Italia

Prestiti per 140 milioni di euro per le Organizzazioni di produttori di olio d’oliva e di olive da mensa

Tali somme possono essere impiegate come attivo circolante per l’acquisto di scorte di olio e di olive, incrementare la produzione, di promuovere i prodotti e rafforzare la filiera nazionale

13 luglio 2020 | C. S.

C’è tempo fino al prossimo mese di dicembre 2020 per richiedere gli aiuti statali finalizzati al rilancio della filiera olivicola nazionale e al sostegno della prossima campagna olearia italiana in funzione anti-Covid. Su iniziativa del Ministero delle Politiche agricole, la Cassa depositi e prestiti – attraverso la “Piattaforma garanzia olio” di Borsa merci telematica italiana online – mette a disposizione delle Organizzazioni di produttori di olio d’oliva e di olive da mensa italiane e delle relative Associazioni un fondo di garanzia di oltre 6,9 milioni di euro, controgarantito dal Ministero e gestito dal consorzio fidi ConfeserFidi, per facilitare l’accesso a finanziamenti bancari di importo compreso fra 50mila e 2,5 milioni di euro ciascuno per una durata fino a 12 mesi, assistiti da una garanzia aggiuntiva per l’80% prestata da ConfeserFidi. Il totale di prestiti attivabili ammonta a oltre 140 milioni di euro. Tali somme possono essere impiegate come attivo circolante per l’acquisto di scorte di olio e di olive “made in Italy” presso i piccoli conferitori e produttori soci.

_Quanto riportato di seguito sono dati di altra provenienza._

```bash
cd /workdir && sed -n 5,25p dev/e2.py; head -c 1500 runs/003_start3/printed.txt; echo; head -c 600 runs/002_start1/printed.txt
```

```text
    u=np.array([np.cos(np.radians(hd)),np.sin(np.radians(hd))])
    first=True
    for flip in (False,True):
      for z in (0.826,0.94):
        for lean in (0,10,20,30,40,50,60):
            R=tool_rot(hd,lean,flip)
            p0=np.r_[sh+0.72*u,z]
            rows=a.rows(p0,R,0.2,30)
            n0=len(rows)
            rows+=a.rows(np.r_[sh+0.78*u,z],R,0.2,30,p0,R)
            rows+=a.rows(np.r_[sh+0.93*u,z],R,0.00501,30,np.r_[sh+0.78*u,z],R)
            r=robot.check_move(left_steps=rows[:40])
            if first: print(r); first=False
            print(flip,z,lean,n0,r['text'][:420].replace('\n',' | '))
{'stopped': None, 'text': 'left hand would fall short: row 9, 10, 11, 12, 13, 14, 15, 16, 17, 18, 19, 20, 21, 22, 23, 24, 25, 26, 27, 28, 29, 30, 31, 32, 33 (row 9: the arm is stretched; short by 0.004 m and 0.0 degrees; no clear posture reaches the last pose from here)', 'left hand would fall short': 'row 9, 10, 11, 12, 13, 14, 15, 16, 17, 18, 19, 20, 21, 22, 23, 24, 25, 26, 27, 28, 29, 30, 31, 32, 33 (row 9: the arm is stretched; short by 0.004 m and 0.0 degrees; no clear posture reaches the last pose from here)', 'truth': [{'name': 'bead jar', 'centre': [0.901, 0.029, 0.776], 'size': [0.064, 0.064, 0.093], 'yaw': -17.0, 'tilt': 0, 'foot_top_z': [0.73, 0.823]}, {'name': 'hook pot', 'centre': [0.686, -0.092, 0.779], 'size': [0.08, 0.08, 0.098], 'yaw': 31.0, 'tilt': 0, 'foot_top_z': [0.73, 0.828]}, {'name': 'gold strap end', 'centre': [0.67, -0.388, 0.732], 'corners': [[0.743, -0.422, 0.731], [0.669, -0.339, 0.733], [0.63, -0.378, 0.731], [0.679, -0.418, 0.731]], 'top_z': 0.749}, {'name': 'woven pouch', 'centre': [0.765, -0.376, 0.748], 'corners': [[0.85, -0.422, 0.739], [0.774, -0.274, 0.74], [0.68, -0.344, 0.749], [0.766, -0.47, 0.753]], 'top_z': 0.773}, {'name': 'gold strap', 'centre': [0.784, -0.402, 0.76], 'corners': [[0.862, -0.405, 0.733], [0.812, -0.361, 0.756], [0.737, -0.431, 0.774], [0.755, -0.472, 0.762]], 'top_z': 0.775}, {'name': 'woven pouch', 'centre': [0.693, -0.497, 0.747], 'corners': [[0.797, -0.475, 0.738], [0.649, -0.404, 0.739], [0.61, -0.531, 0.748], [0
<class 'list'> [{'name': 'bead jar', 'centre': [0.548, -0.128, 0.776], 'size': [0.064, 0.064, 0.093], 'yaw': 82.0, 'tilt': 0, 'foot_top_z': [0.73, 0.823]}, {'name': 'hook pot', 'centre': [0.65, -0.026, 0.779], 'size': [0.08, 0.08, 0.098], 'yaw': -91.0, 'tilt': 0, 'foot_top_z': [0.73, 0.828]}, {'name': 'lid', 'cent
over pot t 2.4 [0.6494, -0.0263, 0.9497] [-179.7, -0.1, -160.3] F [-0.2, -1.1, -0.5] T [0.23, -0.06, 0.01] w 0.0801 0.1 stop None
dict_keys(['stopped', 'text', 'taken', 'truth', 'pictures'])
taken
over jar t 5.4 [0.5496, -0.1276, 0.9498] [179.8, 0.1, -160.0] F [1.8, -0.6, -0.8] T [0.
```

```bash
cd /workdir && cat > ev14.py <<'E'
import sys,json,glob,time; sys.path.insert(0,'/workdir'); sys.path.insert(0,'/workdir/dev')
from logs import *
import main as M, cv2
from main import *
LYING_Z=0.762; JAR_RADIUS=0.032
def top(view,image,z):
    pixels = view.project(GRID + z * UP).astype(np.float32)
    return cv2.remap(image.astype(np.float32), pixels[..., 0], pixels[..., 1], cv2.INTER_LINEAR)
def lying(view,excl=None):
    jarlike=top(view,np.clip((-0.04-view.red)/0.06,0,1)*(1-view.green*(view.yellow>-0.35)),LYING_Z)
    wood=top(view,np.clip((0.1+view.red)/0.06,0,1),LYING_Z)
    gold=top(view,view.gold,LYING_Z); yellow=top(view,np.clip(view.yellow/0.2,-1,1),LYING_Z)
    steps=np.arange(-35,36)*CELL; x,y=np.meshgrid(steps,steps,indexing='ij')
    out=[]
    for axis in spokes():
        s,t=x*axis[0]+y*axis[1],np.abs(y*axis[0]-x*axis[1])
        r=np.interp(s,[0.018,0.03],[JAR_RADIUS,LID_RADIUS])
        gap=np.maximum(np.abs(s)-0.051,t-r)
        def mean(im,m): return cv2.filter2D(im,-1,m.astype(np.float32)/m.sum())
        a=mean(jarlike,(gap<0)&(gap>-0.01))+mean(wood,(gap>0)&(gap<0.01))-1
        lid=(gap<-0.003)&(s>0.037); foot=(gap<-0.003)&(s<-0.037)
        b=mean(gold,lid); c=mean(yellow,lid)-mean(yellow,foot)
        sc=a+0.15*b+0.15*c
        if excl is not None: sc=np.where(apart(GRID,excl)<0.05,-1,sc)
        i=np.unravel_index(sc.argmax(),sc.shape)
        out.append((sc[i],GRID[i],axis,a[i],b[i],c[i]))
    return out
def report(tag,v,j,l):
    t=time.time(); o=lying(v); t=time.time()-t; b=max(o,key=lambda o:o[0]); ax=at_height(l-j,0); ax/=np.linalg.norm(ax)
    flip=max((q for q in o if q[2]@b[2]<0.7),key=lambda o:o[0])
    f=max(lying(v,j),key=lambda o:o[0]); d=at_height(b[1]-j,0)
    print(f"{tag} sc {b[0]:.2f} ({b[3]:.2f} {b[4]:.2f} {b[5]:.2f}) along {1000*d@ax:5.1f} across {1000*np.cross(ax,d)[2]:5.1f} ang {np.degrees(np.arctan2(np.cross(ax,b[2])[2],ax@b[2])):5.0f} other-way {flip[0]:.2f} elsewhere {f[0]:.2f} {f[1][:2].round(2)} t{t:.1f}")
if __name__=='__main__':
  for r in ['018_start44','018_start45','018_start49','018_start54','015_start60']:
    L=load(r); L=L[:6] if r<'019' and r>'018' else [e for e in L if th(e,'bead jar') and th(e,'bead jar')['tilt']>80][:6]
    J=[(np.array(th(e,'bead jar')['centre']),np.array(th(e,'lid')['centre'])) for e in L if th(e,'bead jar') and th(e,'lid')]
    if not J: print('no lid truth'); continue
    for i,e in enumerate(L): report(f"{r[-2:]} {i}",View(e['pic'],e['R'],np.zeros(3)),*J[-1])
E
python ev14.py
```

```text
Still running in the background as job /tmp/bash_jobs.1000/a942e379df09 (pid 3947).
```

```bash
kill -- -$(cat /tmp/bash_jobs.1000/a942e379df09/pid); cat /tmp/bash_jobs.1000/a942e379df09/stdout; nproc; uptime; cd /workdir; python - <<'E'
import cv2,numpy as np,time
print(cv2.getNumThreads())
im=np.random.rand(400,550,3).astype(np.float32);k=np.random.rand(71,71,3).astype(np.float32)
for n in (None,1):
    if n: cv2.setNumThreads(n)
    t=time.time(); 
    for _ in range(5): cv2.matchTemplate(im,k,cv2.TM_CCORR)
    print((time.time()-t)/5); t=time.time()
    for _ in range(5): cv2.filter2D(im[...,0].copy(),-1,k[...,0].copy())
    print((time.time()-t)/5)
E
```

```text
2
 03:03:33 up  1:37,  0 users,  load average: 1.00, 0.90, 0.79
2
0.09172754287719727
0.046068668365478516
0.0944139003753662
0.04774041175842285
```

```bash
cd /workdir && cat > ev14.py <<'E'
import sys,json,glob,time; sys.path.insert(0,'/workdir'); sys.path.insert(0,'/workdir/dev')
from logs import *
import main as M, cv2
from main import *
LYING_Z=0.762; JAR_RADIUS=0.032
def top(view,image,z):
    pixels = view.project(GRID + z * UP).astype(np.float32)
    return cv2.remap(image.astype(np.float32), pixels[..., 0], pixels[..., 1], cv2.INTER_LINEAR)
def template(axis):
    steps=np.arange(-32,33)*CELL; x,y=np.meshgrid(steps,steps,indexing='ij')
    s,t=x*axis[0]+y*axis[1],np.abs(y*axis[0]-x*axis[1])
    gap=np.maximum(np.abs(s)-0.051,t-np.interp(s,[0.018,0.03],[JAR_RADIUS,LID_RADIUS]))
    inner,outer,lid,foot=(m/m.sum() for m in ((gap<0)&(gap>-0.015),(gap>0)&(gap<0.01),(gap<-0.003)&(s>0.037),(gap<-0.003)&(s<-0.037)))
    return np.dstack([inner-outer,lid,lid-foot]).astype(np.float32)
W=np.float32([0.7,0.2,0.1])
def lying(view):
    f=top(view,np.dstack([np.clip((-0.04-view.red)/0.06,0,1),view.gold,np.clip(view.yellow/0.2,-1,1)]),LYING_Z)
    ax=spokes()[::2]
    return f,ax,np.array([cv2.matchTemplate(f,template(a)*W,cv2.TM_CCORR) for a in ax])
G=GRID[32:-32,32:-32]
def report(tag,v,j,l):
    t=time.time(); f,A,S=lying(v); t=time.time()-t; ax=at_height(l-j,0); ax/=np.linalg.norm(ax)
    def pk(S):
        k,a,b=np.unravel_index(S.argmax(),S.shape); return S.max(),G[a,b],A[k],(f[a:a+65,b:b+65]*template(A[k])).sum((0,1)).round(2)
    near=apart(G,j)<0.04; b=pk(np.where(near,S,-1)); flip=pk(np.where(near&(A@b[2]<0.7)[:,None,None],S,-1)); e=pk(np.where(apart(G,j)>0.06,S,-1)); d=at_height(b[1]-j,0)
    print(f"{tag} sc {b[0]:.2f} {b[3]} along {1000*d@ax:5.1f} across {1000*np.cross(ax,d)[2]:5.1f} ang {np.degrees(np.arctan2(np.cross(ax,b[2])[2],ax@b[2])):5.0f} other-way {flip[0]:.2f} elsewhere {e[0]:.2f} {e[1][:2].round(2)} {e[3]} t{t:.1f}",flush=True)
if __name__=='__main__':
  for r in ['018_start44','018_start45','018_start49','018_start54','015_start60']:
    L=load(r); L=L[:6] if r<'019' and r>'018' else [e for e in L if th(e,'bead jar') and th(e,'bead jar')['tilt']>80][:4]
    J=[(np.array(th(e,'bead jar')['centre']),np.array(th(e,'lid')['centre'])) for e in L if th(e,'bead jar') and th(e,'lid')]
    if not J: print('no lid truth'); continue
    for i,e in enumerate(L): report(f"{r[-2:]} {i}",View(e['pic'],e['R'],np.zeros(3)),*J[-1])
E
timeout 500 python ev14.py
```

L’incentivo consentirà alle Organizzazioni di produttori e alle relative Associazioni di acquistare maggiori quantitativi di olio e di olive con l’obiettivo di incrementare la produzione, di promuovere i prodotti e di rafforzare la filiera nazionale. In questo particolare anno, lo strumento vuole anche servire a potenziare i risultati della prossima campagna olearia e a contenere prevedibili squilibri di mercato sotto l’influenza dell’emergenza Covid-19, nonché a favorire il rilancio delle attività di un comparto già fortemente colpito da una campagna 2019 sfavorevole e dalle conseguenze economiche della pandemia, che ha provocato un forte calo di vendite al dettaglio durante il “lockdown”.

“E’ assolutamente fondamentale per la tenuta della filiera olivicola nazionale – spiega Bartolo Mililli, A.d. di ConfeserFidi – che tutte  le Organizzazioni e Associazioni attivino al massimo della loro capacità questo incentivo. Lo scorso anno – ricorda Mililli – a causa della carenza di prodotto e di negative prospettive di vendita, solo 5 Organizzazioni (di cui due nel Lazio, una in Puglia e due in Sicilia) hanno richiesto finanziamenti per un totale di 1,27 milioni di euro. Davvero troppo poco per questa formidabile ‘potenza di fuoco’ che Ministero e Cdp hanno messo a disposizione. Ad oggi è l’unica concreta possibilità di rilancio di una filiera che, indebolita dalla congiuntura avversa, se non attinge al sostegno pubblico rischia di essere sopraffatta dalla spietata concorrenza estera. Per questo – conclude Mililli – lancio un appello a tutte le Organizzazioni e alle loro Associazioni, affinché utilizzino al massimo la ‘Piattaforma garanzia olio’”.